Before I gave birth to my first child, I had a certain picture in my head. An image of what parenting looked like. It was perfect. Smooth, even lines, and elegant lighting showcased what my life would be like.
As time went by, I threw away my perfect picture. I found that it is easier to raise my children by ignoring the rules set by books, well-meaning advice and criticism.
I now listen to my gut and raise my children how my husband and I think is best. Our parenting picture kind of resembles a Picasso painting. Abstract, yet beautiful.
If We Only Knew
I don’t recall any stage of my children’s lives that were entirely warm, cuddly and calm. They all included some sort of struggle, whether it was from figuring out WHY they were crying at 2AM…….or wondering WHERE they were at 2AM.

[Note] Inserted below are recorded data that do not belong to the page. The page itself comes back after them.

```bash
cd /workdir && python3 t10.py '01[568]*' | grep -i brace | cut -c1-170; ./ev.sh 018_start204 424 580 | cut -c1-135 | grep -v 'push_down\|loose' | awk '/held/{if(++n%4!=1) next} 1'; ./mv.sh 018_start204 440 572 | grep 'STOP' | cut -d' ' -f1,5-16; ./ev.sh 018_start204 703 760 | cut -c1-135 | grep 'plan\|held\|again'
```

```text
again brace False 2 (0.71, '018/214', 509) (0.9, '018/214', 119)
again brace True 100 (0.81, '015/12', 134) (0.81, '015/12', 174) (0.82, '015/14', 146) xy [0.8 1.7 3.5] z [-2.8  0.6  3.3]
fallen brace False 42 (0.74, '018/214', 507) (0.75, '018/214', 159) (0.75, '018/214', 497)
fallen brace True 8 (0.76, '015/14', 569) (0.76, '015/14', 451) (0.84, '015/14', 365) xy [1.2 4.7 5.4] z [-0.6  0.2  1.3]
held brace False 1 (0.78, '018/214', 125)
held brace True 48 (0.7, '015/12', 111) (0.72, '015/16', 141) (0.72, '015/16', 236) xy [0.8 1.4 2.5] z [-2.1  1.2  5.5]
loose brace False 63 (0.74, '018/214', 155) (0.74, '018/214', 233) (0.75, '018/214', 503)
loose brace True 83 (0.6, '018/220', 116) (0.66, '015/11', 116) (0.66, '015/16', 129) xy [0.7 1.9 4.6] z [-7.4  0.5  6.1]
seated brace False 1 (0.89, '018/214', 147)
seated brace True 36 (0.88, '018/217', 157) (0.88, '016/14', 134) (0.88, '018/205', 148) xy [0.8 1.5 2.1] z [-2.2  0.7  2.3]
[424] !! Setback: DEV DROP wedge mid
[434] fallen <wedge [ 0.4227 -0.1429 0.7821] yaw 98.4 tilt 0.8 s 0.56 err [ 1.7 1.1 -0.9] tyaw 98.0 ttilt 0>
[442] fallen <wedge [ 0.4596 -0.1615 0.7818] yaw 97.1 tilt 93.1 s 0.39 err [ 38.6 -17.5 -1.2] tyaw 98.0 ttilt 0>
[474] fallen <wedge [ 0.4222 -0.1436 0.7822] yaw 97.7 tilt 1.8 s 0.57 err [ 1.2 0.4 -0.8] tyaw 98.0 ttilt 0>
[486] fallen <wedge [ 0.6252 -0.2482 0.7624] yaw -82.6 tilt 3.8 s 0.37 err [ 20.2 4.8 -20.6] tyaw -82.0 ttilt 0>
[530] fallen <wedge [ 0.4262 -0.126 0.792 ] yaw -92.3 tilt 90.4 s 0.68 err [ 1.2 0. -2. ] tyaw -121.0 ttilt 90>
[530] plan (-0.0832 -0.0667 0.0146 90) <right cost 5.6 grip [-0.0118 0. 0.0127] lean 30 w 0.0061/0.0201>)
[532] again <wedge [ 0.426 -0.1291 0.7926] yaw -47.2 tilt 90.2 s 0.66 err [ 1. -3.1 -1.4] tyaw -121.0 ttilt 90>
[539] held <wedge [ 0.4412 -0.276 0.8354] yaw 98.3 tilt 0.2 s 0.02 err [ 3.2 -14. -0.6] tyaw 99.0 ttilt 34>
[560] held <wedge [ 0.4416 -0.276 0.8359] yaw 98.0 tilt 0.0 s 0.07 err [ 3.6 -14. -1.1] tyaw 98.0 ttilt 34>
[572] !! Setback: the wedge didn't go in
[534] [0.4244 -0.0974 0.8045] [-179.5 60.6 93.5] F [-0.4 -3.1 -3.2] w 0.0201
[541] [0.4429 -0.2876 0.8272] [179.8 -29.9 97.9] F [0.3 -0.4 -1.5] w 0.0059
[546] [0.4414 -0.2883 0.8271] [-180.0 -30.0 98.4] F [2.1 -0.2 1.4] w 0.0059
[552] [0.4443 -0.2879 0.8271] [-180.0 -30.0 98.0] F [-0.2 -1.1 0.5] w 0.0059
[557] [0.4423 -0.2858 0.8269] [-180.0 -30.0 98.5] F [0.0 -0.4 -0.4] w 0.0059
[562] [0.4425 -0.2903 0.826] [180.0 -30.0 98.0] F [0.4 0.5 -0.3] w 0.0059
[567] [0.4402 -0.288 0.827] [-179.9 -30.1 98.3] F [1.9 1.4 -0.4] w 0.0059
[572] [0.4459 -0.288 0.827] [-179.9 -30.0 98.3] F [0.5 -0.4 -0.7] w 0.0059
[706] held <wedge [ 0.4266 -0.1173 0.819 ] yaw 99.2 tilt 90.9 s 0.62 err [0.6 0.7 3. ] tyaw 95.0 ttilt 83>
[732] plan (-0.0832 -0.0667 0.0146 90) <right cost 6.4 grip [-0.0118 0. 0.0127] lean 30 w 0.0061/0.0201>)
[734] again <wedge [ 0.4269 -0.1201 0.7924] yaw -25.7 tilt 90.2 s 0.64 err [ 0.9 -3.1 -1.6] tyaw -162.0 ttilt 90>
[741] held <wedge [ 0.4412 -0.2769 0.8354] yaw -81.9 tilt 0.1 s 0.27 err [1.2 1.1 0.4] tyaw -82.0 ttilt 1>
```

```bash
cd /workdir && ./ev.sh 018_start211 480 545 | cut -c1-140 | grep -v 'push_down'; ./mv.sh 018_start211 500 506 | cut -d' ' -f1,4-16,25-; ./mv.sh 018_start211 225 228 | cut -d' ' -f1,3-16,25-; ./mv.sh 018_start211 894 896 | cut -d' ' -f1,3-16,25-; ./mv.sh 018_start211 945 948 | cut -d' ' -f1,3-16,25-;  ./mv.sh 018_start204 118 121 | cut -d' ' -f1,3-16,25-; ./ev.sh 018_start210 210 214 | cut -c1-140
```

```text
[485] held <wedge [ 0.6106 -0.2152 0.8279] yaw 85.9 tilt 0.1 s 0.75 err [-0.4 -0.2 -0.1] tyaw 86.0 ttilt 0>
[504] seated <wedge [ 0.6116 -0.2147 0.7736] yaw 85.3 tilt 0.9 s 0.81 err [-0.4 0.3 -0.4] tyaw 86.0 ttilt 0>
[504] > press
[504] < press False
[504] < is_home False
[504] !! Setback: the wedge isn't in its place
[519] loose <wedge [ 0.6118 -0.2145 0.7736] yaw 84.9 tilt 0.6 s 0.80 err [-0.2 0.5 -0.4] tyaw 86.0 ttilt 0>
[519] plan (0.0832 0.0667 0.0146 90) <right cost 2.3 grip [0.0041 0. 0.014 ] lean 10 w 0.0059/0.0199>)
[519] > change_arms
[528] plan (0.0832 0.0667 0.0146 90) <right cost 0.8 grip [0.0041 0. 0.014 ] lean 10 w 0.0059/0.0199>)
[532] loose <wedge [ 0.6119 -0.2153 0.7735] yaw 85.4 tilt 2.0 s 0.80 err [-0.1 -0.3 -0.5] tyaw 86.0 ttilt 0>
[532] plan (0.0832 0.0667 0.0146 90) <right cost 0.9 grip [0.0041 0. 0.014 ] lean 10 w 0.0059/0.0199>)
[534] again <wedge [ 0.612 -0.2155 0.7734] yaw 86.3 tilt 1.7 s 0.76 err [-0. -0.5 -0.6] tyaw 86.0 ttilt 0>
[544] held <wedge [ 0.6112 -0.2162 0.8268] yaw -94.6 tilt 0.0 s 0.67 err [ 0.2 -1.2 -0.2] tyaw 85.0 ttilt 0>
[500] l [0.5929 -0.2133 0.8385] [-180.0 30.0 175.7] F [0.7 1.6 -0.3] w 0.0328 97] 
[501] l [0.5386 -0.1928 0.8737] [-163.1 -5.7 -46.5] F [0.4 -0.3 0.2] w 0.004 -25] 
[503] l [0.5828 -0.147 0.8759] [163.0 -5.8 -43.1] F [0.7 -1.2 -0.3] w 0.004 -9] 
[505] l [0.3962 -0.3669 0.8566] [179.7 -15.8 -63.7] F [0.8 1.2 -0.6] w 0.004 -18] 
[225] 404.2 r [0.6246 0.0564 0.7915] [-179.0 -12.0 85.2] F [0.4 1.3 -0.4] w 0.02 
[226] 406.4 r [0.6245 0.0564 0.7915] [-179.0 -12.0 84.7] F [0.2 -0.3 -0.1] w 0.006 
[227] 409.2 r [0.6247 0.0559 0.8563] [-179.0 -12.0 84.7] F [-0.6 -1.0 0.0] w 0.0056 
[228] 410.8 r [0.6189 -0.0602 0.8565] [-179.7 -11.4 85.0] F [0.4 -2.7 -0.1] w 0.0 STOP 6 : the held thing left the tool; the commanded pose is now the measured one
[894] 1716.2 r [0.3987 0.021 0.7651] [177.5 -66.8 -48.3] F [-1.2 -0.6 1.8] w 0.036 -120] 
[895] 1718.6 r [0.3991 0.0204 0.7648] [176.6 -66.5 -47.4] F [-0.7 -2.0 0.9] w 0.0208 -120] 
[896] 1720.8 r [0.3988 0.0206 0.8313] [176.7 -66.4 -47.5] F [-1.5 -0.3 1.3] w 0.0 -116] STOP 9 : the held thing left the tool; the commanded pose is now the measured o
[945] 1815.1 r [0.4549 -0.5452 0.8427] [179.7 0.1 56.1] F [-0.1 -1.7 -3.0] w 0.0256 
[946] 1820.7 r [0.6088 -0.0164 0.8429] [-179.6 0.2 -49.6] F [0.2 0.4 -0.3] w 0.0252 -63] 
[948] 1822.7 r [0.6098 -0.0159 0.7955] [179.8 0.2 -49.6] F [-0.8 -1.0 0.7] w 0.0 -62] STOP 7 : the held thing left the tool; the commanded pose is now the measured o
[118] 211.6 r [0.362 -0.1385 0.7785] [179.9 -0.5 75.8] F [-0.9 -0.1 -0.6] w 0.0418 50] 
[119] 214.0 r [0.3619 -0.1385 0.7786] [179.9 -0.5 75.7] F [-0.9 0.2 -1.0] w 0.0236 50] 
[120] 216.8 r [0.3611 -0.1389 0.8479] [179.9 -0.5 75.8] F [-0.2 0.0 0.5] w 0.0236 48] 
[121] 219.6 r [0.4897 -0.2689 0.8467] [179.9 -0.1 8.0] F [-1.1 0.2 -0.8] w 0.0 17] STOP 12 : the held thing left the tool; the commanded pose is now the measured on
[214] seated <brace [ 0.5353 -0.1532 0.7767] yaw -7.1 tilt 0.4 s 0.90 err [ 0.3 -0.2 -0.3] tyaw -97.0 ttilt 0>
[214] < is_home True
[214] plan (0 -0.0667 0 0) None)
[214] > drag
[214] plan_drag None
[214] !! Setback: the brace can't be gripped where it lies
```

But, I do realize that without ever having the moments of witnessing first smiles, hearing the contagious laugh of a child, cleaning scraped knees, or enjoying sloppy toddler kisses…….my life would not feel complete. These experiences softened me. Preparing me for teenage arguments, curfew rules, and hormones.
This is a viscous, natural cycle.
My oldest is moving out this next week. Her furniture has been loaded up. Her mementos, clothes, and stuffed animals are all packed away. This is her decision. Her life to lead. I support her, although I am scared for her.
With tears, remorse, anger and pride I released her hand and watched her drift off into a world…..one that I hope I have prepared her for.
Although her belongings now reside under another roof, I will never stop being her mother. That’s not how this parenting thing goes. I will never be done.
Surprisingly….I am ok with that.
Where I feel my sun is setting with my oldest, I am fighting the urge to ask for a few more minutes of daylight. A few moments to show her how to cook, how to get certain stains out of her clothes, or to just make sure she has enough underwear, socks, and toilet paper.